COLUMBUS - Tobacco manufacturers must stop advertising on matchbook covers, the Ohio Supreme Court unanimously ruled yesterday.
The court found that R.J. Reynolds Tobacco Co., the nation's second-largest tobacco manufacturer, violated the terms of the $260 billion settlement the industry struck with Ohio and 45 other states in 1998 that prohibits advertising on merchandise outside of adult-only establishments.
The court found that matchbooks are a form of merchandise, even though the maker of one in every four cigarettes sold in the United States contended they were meant to be given away for free to adults at bars, tobacco shops, and other adult venues.

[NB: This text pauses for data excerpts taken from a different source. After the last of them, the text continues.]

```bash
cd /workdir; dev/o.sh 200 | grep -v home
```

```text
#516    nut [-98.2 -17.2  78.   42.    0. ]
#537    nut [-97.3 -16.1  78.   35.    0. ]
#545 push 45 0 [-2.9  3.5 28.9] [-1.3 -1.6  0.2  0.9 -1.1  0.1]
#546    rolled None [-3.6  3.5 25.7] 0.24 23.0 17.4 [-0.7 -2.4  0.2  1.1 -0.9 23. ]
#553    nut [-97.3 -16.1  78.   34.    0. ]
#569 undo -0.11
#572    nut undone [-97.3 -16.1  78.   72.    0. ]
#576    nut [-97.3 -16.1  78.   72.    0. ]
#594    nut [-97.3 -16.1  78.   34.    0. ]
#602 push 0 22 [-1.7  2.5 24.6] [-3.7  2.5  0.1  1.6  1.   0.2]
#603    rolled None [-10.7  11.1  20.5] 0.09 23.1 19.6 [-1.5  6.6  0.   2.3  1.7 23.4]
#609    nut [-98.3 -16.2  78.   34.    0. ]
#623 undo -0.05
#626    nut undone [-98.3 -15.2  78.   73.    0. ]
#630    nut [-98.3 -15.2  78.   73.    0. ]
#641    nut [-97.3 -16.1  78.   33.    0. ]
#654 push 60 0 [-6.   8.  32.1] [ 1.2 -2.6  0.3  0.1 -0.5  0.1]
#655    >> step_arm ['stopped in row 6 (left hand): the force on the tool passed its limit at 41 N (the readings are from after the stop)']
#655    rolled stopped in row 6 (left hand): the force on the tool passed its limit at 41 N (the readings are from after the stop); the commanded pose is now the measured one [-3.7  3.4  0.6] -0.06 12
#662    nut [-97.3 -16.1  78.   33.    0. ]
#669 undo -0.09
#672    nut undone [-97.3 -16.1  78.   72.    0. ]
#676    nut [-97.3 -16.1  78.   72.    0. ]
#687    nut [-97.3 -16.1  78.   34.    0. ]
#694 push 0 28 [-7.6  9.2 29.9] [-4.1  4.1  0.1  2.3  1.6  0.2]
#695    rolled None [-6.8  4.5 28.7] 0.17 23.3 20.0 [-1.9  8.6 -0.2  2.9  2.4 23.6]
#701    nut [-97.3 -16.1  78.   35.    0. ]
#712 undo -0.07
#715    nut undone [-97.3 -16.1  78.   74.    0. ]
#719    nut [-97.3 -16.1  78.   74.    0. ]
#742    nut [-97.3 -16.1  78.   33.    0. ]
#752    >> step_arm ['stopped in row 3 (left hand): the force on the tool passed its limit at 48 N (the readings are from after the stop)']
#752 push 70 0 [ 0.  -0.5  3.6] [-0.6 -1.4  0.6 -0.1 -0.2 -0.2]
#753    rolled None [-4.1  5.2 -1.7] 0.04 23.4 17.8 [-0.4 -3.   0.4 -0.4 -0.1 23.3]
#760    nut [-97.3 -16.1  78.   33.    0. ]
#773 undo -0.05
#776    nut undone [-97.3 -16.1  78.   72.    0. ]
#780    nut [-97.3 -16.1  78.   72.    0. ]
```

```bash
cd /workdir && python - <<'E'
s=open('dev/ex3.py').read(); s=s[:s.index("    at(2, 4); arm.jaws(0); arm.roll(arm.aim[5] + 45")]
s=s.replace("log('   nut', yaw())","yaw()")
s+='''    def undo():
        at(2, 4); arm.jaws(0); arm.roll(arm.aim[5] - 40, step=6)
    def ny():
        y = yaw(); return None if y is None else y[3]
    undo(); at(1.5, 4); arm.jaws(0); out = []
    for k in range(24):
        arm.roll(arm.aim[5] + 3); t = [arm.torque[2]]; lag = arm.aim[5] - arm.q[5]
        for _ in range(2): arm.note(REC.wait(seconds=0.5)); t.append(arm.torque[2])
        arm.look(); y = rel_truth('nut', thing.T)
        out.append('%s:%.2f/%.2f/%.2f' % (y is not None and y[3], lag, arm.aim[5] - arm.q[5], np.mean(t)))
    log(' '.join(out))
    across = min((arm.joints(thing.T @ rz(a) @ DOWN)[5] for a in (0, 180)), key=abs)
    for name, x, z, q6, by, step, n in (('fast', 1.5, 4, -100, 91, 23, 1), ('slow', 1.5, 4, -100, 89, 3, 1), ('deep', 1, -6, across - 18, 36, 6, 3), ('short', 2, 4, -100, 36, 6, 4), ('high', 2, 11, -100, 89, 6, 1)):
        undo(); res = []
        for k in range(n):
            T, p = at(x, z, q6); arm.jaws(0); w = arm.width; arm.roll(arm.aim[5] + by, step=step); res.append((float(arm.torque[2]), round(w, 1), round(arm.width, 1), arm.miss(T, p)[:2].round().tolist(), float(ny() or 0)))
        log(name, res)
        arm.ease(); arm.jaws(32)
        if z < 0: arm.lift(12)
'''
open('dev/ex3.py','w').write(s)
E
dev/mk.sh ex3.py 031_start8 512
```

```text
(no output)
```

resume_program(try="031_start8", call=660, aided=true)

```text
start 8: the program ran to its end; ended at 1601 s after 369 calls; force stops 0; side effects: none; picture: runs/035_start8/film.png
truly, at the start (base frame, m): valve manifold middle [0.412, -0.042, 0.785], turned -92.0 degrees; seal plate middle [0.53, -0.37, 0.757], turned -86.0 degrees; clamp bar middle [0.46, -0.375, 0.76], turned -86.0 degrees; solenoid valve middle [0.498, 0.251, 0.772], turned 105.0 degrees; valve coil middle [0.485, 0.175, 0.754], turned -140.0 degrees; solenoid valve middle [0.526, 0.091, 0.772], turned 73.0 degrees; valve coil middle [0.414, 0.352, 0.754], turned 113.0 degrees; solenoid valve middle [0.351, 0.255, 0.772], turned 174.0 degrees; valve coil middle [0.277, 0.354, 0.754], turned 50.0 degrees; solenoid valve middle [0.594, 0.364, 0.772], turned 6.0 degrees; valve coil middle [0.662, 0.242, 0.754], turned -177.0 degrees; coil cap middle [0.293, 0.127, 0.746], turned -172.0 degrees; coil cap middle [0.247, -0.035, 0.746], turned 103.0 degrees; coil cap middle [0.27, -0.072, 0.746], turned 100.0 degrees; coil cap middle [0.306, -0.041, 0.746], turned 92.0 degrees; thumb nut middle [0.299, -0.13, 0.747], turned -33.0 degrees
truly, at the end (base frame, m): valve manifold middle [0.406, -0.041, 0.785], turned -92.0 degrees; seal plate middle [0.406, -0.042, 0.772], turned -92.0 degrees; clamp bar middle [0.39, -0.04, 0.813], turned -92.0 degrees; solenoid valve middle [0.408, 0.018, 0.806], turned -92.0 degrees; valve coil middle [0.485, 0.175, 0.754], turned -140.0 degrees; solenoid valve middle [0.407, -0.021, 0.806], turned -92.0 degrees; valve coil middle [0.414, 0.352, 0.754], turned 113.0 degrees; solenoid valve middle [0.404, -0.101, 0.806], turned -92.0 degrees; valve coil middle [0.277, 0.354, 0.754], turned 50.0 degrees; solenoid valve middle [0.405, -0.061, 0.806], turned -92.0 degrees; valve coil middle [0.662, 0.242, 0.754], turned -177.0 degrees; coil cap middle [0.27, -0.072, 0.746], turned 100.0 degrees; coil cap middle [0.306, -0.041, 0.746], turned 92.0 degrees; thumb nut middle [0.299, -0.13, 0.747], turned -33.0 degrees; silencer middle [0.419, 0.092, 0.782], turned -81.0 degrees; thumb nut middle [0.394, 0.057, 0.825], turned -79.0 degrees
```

"It has been said that 'close cover before striking' is the most printed phrase in the history of the world, and [D.D. Bean & Sons'] promotional materials relate the pervasiveness of branded matches, not just to the smoking set, but to millions of other consumers," Justice Paul Pfeifer wrote.
Justice Pfeifer cited the words of the New Hampshire matchbook manufacturer who sold advertising space to R.J. Reynolds that "for every person who picks up a matchbook, there are eight other people who see it as well."
The state initially lost the court fight in Franklin County Common Pleas Court, which ruled that, since matchbooks are not typically sold commercially, they don't qualify as merchandise. The 10th District Court of Appeals disagreed, prompting the appeal to the Supreme Court.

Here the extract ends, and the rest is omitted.